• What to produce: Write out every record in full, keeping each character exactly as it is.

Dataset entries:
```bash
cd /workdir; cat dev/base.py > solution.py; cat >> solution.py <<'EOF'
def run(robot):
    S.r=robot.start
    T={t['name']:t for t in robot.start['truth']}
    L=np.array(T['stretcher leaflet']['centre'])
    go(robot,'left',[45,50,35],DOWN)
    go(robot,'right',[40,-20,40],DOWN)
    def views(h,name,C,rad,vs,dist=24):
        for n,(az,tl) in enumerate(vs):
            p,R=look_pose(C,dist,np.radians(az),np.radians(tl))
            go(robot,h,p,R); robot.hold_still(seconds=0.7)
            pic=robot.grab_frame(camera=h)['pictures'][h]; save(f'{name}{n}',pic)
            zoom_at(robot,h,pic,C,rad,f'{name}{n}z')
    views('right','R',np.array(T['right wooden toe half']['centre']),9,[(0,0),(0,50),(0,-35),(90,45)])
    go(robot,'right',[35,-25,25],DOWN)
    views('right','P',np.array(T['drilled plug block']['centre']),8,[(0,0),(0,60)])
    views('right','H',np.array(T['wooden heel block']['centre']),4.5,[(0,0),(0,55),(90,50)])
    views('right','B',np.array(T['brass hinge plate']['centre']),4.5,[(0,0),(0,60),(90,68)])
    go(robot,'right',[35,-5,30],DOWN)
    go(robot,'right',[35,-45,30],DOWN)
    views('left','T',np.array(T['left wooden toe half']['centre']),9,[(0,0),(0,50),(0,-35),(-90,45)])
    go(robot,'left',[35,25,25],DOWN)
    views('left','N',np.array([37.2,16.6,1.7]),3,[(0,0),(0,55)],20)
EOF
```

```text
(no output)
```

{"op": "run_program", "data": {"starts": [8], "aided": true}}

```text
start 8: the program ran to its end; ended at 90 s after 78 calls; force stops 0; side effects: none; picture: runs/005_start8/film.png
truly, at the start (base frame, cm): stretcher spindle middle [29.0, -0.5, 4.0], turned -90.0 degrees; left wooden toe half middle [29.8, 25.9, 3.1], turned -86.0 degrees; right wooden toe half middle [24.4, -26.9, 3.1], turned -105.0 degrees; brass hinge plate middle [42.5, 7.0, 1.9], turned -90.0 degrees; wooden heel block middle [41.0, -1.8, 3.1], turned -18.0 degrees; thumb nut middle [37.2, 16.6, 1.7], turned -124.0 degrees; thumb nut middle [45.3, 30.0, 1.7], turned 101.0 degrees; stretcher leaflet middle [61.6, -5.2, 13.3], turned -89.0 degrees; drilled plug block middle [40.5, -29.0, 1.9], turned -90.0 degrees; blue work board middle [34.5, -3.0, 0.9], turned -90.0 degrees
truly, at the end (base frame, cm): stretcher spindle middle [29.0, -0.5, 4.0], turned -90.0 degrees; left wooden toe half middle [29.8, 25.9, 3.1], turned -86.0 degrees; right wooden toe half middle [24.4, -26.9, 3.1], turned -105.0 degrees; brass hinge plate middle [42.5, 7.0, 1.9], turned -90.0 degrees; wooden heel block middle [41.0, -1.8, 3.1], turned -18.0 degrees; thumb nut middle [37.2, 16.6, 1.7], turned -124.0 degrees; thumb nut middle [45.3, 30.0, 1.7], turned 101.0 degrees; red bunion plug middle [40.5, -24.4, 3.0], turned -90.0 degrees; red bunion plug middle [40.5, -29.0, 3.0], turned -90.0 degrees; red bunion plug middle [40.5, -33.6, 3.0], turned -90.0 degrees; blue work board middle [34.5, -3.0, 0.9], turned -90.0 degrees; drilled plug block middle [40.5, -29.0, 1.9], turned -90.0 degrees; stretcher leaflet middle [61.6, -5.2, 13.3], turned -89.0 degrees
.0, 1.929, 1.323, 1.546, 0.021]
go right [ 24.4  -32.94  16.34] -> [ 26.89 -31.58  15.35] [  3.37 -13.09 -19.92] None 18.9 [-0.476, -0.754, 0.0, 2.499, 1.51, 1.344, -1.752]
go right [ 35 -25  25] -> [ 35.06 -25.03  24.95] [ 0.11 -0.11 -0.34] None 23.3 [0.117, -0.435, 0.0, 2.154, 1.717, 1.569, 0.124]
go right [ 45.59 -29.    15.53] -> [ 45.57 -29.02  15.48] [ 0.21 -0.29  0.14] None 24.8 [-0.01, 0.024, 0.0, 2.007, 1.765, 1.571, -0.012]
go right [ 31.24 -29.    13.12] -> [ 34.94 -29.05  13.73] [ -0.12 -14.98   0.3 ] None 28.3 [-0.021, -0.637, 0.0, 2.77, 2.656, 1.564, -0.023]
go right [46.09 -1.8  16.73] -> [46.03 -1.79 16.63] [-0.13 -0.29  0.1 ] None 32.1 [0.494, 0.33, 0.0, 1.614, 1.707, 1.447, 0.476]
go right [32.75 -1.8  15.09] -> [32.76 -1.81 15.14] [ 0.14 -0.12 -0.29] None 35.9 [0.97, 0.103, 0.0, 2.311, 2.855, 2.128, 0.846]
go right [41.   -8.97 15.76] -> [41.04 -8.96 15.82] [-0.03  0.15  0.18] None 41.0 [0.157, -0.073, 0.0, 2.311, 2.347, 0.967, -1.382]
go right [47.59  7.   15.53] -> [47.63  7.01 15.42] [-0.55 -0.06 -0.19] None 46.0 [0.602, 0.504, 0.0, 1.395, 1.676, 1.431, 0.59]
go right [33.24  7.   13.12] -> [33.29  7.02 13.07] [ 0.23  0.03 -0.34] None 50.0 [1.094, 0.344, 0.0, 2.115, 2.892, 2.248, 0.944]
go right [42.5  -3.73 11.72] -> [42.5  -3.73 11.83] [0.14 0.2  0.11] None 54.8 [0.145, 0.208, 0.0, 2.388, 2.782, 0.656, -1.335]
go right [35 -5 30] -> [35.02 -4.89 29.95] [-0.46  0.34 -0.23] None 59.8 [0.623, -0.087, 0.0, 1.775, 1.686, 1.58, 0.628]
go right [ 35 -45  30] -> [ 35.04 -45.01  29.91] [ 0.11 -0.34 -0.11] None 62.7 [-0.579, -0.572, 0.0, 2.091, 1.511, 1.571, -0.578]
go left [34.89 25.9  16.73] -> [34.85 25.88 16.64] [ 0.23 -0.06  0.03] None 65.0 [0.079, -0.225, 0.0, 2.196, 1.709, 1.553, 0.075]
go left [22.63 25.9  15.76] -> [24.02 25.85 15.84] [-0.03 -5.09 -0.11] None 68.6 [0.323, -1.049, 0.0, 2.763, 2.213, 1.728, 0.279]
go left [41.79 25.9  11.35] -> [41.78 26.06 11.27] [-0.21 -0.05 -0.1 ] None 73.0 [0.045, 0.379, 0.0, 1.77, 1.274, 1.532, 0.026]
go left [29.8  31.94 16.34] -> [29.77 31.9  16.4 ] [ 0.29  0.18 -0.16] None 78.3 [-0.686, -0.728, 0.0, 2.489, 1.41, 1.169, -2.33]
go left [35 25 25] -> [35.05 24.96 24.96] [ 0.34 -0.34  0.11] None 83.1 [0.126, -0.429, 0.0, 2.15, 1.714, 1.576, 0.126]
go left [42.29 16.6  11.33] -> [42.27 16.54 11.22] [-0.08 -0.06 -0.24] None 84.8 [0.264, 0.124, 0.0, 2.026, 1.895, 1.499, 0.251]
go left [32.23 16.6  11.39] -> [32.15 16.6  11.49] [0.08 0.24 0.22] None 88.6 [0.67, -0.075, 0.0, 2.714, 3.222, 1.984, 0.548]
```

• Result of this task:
```bash
cd /workdir; cat dev/base.py > solution.py; cat >> solution.py <<'EOF'
def run(robot):
    S.r=robot.start
    T={t['name']:t for t in robot.start['truth']}
    L=np.array(T['stretcher leaflet']['centre'])
    go(robot,'left',[45,50,35],DOWN)
    go(robot,'right',[40,-20,40],DOWN)
    def views(h,name,C,rad,vs,dist=24):
        for n,(az,tl) in enumerate(vs):
            p,R=look_pose(C,dist,np.radians(az),np.radians(tl))
            go(robot,h,p,R); robot.hold_still(seconds=0.7)
            pic=robot.grab_frame(camera=h)['pictures'][h]; save(f'{name}{n}',pic)
            zoom_at(robot,h,pic,C,rad,f'{name}{n}z')
    views('right','R',np.array(T['right wooden toe half']['centre']),9,[(0,0),(0,50),(0,-35),(90,45)])
    go(robot,'right',[35,-25,25],DOWN)
    views('right','P',np.array(T['drilled plug block']['centre']),8,[(0,0),(0,60)])
    views('right','H',np.array(T['wooden heel block']['centre']),4.5,[(0,0),(0,55),(90,50)])
    views('right','B',np.array(T['brass hinge plate']['centre']),4.5,[(0,0),(0,60),(90,68)])
    go(robot,'right',[35,-5,30],DOWN)
    go(robot,'right',[35,-45,30],DOWN)
    views('left','T',np.array(T['left wooden toe half']['centre']),9,[(0,0),(0,50),(0,-35),(-90,45)])
    go(robot,'left',[35,25,25],DOWN)
    views('left','N',np.array([37.2,16.6,1.7]),3,[(0,0),(0,55)],20)
EOF
```

```text
(no output)
```

{"op": "run_program", "data": {"starts": [8], "aided": true}}

```text
start 8: the program ran to its end; ended at 90 s after 78 calls; force stops 0; side effects: none; picture: runs/005_start8/film.png
truly, at the start (base frame, cm): stretcher spindle middle [29.0, -0.5, 4.0], turned -90.0 degrees; left wooden toe half middle [29.8, 25.9, 3.1], turned -86.0 degrees; right wooden toe half middle [24.4, -26.9, 3.1], turned -105.0 degrees; brass hinge plate middle [42.5, 7.0, 1.9], turned -90.0 degrees; wooden heel block middle [41.0, -1.8, 3.1], turned -18.0 degrees; thumb nut middle [37.2, 16.6, 1.7], turned -124.0 degrees; thumb nut middle [45.3, 30.0, 1.7], turned 101.0 degrees; stretcher leaflet middle [61.6, -5.2, 13.3], turned -89.0 degrees; drilled plug block middle [40.5, -29.0, 1.9], turned -90.0 degrees; blue work board middle [34.5, -3.0, 0.9], turned -90.0 degrees
truly, at the end (base frame, cm): stretcher spindle middle [29.0, -0.5, 4.0], turned -90.0 degrees; left wooden toe half middle [29.8, 25.9, 3.1], turned -86.0 degrees; right wooden toe half middle [24.4, -26.9, 3.1], turned -105.0 degrees; brass hinge plate middle [42.5, 7.0, 1.9], turned -90.0 degrees; wooden heel block middle [41.0, -1.8, 3.1], turned -18.0 degrees; thumb nut middle [37.2, 16.6, 1.7], turned -124.0 degrees; thumb nut middle [45.3, 30.0, 1.7], turned 101.0 degrees; red bunion plug middle [40.5, -24.4, 3.0], turned -90.0 degrees; red bunion plug middle [40.5, -29.0, 3.0], turned -90.0 degrees; red bunion plug middle [40.5, -33.6, 3.0], turned -90.0 degrees; blue work board middle [34.5, -3.0, 0.9], turned -90.0 degrees; drilled plug block middle [40.5, -29.0, 1.9], turned -90.0 degrees; stretcher leaflet middle [61.6, -5.2, 13.3], turned -89.0 degrees
.0, 1.929, 1.323, 1.546, 0.021]
go right [ 24.4  -32.94  16.34] -> [ 26.89 -31.58  15.35] [  3.37 -13.09 -19.92] None 18.9 [-0.476, -0.754, 0.0, 2.499, 1.51, 1.344, -1.752]
go right [ 35 -25  25] -> [ 35.06 -25.03  24.95] [ 0.11 -0.11 -0.34] None 23.3 [0.117, -0.435, 0.0, 2.154, 1.717, 1.569, 0.124]
go right [ 45.59 -29.    15.53] -> [ 45.57 -29.02  15.48] [ 0.21 -0.29  0.14] None 24.8 [-0.01, 0.024, 0.0, 2.007, 1.765, 1.571, -0.012]
go right [ 31.24 -29.    13.12] -> [ 34.94 -29.05  13.73] [ -0.12 -14.98   0.3 ] None 28.3 [-0.021, -0.637, 0.0, 2.77, 2.656, 1.564, -0.023]
go right [46.09 -1.8  16.73] -> [46.03 -1.79 16.63] [-0.13 -0.29  0.1 ] None 32.1 [0.494, 0.33, 0.0, 1.614, 1.707, 1.447, 0.476]
go right [32.75 -1.8  15.09] -> [32.76 -1.81 15.14] [ 0.14 -0.12 -0.29] None 35.9 [0.97, 0.103, 0.0, 2.311, 2.855, 2.128, 0.846]
go right [41.   -8.97 15.76] -> [41.04 -8.96 15.82] [-0.03  0.15  0.18] None 41.0 [0.157, -0.073, 0.0, 2.311, 2.347, 0.967, -1.382]
go right [47.59  7.   15.53] -> [47.63  7.01 15.42] [-0.55 -0.06 -0.19] None 46.0 [0.602, 0.504, 0.0, 1.395, 1.676, 1.431, 0.59]
go right [33.24  7.   13.12] -> [33.29  7.02 13.07] [ 0.23  0.03 -0.34] None 50.0 [1.094, 0.344, 0.0, 2.115, 2.892, 2.248, 0.944]
go right [42.5  -3.73 11.72] -> [42.5  -3.73 11.83] [0.14 0.2  0.11] None 54.8 [0.145, 0.208, 0.0, 2.388, 2.782, 0.656, -1.335]
go right [35 -5 30] -> [35.02 -4.89 29.95] [-0.46  0.34 -0.23] None 59.8 [0.623, -0.087, 0.0, 1.775, 1.686, 1.58, 0.628]
go right [ 35 -45  30] -> [ 35.04 -45.01  29.91] [ 0.11 -0.34 -0.11] None 62.7 [-0.579, -0.572, 0.0, 2.091, 1.511, 1.571, -0.578]
go left [34.89 25.9  16.73] -> [34.85 25.88 16.64] [ 0.23 -0.06  0.03] None 65.0 [0.079, -0.225, 0.0, 2.196, 1.709, 1.553, 0.075]
go left [22.63 25.9  15.76] -> [24.02 25.85 15.84] [-0.03 -5.09 -0.11] None 68.6 [0.323, -1.049, 0.0, 2.763, 2.213, 1.728, 0.279]
go left [41.79 25.9  11.35] -> [41.78 26.06 11.27] [-0.21 -0.05 -0.1 ] None 73.0 [0.045, 0.379, 0.0, 1.77, 1.274, 1.532, 0.026]
go left [29.8  31.94 16.34] -> [29.77 31.9  16.4 ] [ 0.29  0.18 -0.16] None 78.3 [-0.686, -0.728, 0.0, 2.489, 1.41, 1.169, -2.33]
go left [35 25 25] -> [35.05 24.96 24.96] [ 0.34 -0.34  0.11] None 83.1 [0.126, -0.429, 0.0, 2.15, 1.714, 1.576, 0.126]
go left [42.29 16.6  11.33] -> [42.27 16.54 11.22] [-0.08 -0.06 -0.24] None 84.8 [0.264, 0.124, 0.0, 2.026, 1.895, 1.499, 0.251]
go left [32.23 16.6  11.39] -> [32.15 16.6  11.49] [0.08 0.24 0.22] None 88.6 [0.67, -0.075, 0.0, 2.714, 3.222, 1.984, 0.548]
```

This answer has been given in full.